Внимая нечто, ключ молчит,
Который завсегда журчит
И с шумом вниз с холмов стремится.
Лавровы вьются там венцы,
Там слух спешит во все концы;
Далече дым в полях курится.
Когда зимой 1740 г. в Петербургской академии наук читали только что полученную оду, все были весьма удивлены и новым размером, и эмоциональной мощью стиха, и способностью стихотворца «уноситься куда-то вместе со звуками», как спустя сто лет написал о поэзии Ломоносова Н.В.Гоголь. В то время большинство русских пиитов писали силлабическими размерами, то есть с равным количеством слогов в каждой строке. Те же, кто обратился уже к тонической системе, делали пока только робкие попытки.

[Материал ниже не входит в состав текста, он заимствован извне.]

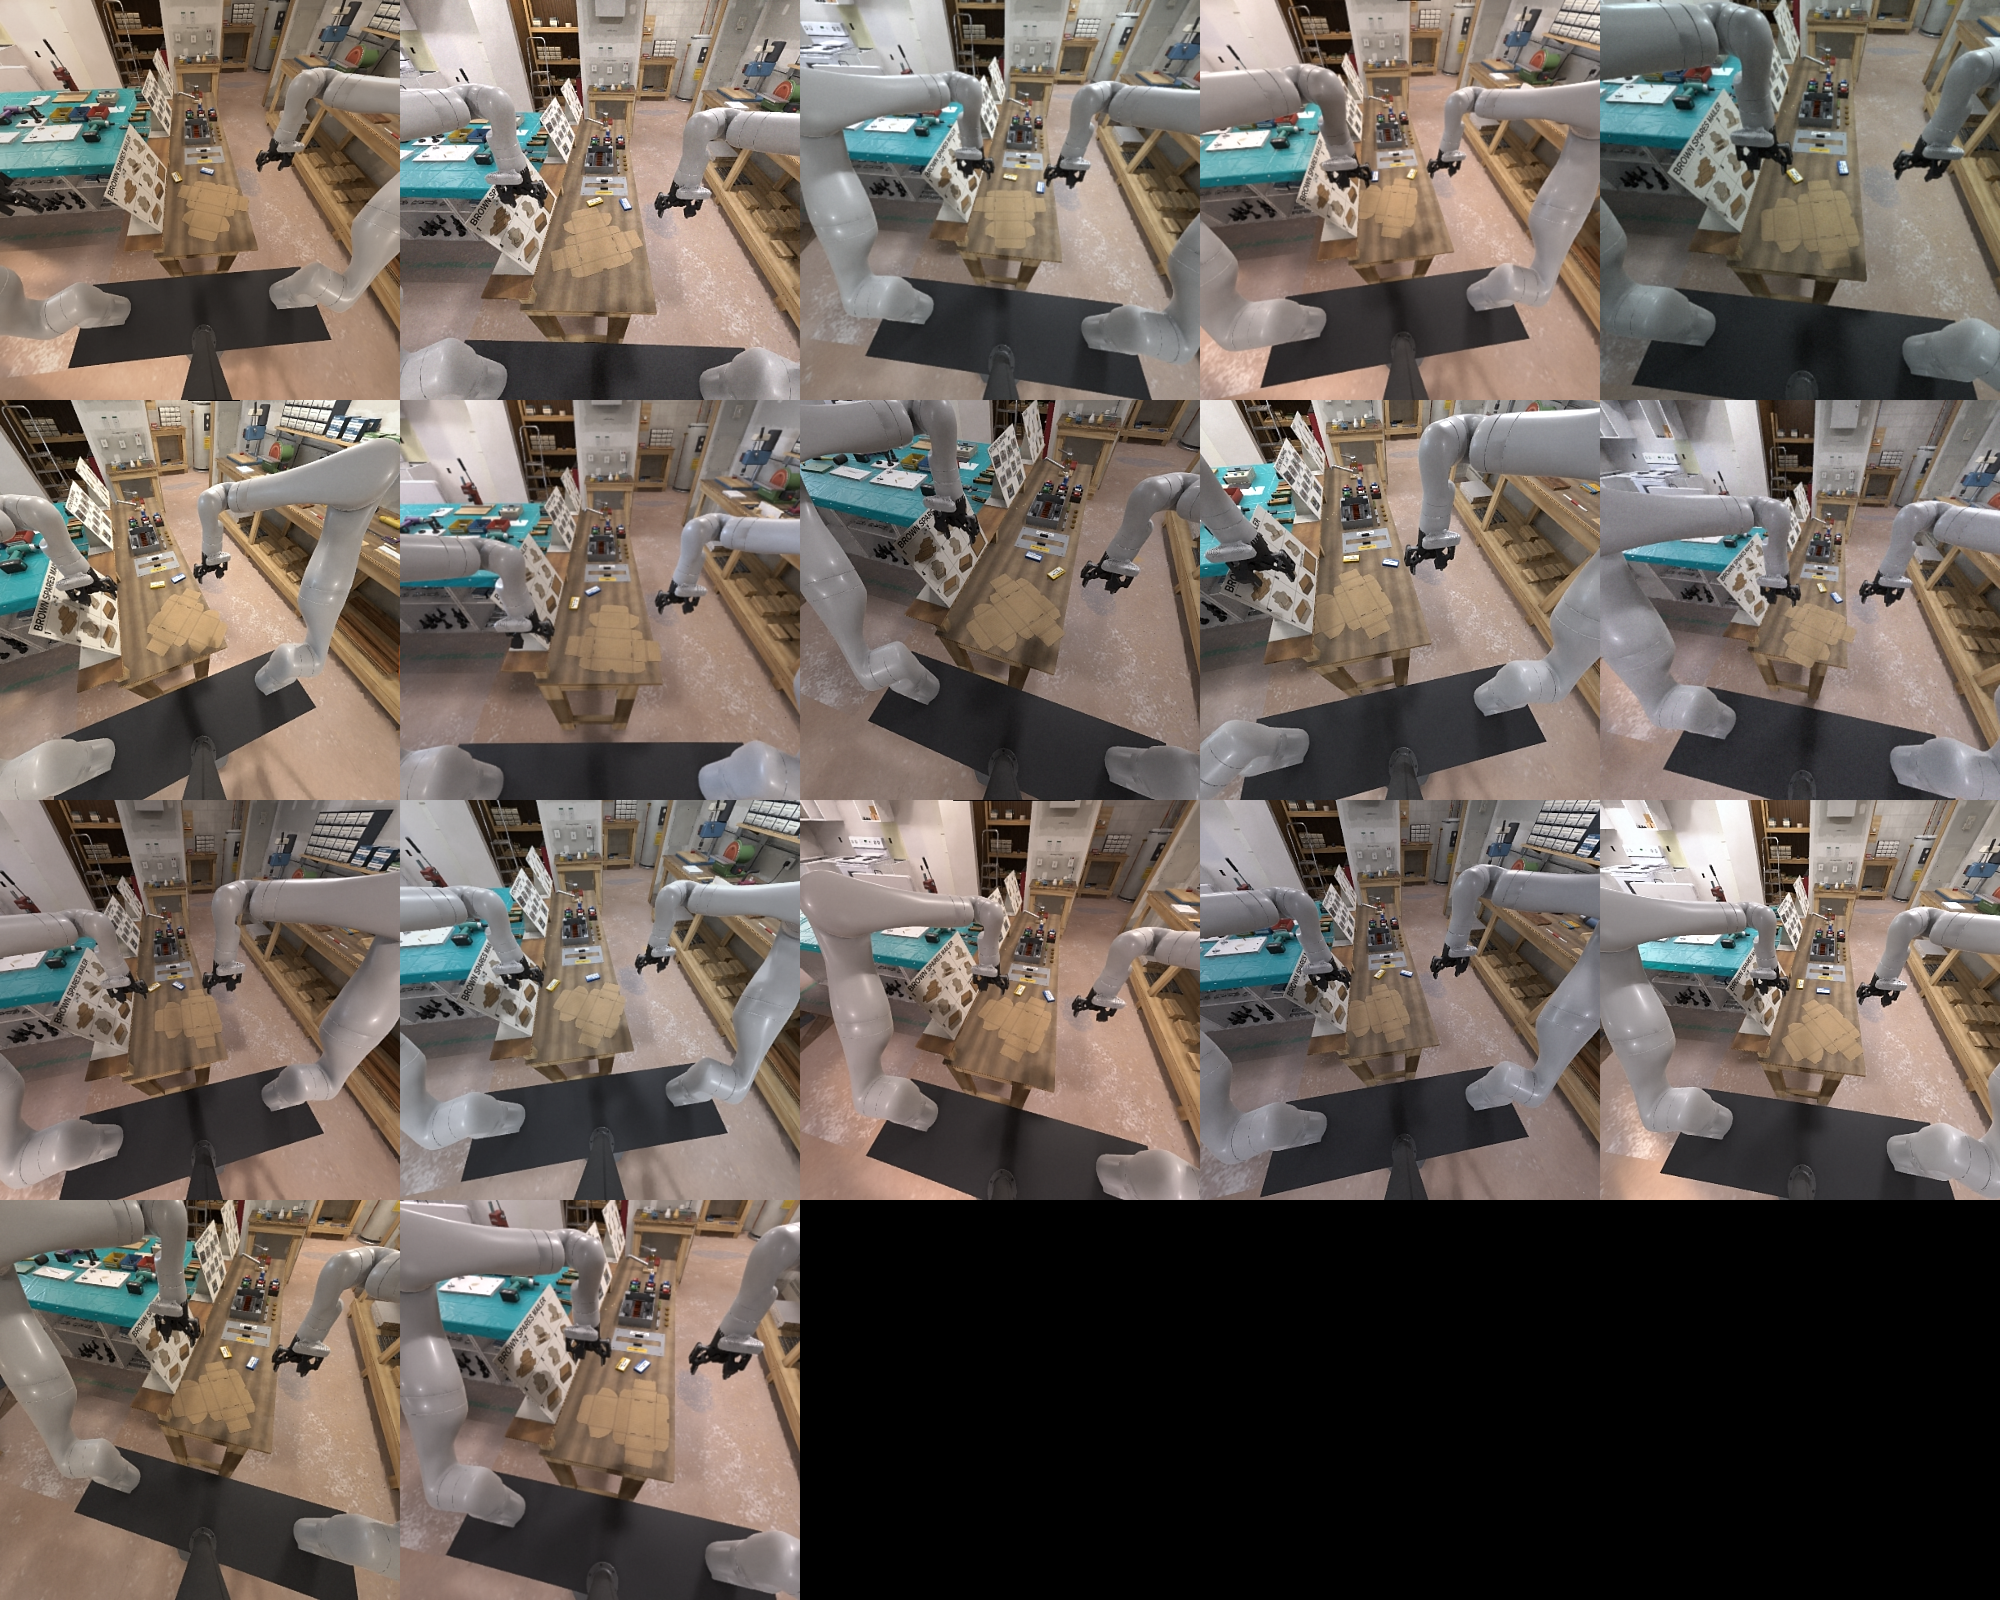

Разница между двумя способами стихосложения огромна. Вот пример перевода стиха Анакреона, выполненного А.Д.Кантемиром силлабическим размером:
Любовь, пришед к моим дверям,
Громко стала у них стучаться.
«Кто стучит там, - закричал я, -
И сну моему мешает?»
А вот то же стихотворение, переведённое Ломоносовым в силлабо-тонической системе:
Внезапно постучался
У двери Купидон,
Приятный перервался
В начале самом сон.
Понятно, почему «Ода на взятие Хотина» произвела ошеломляющее впечатление в Петербурге! Ничего подобного на русском языке ещё не было написано. Русский стих доселе не звучал так, как его представил Ломоносов. Однако не поэтому В.Г.Белинский и К.С.Аксаков, эти взаимные оппоненты, утверждали в голос, что именно с Ломоносова началась в России собственно литература.
Литературой Белинский предлагал считать словесность, исторически развившуюся и отражающую в себе сознание народа. Всякий народ, даже и находящийся за пределами цивилизации, имеет словесность, выражая в той или иной форме свою историю, религиозные представления или житейскую мудрость. Но отнюдь не каждый народ имеет свою собственную литературу, то есть непрерывный и последовательный процесс выражения мысли в слове, зафиксированном при помощи письменности.
Даже если, обладая письменностью, народ доверяет букве образцы своей словесности, это ещё не свидетельствует в пользу существования литературы, которая не может быть представлена одинокими или разрозненными именами. Точно так же, как одно написанное стихотворение не даёт человеку права называться поэтом.
В самом общем смысле литературой принято называть словесность вообще. И говоря о русской литературе, сюда же отнесут и «Слово о полку Игореве», и «Повесть о Карпе Сутулове», и летопись «Повесть временных лет». Но как явление культуры, сравнимое с наукой или философией, как «самостоятельная область умственной деятельности», по слову Белинского, литература требует более чёткого определения и более жёстких границ.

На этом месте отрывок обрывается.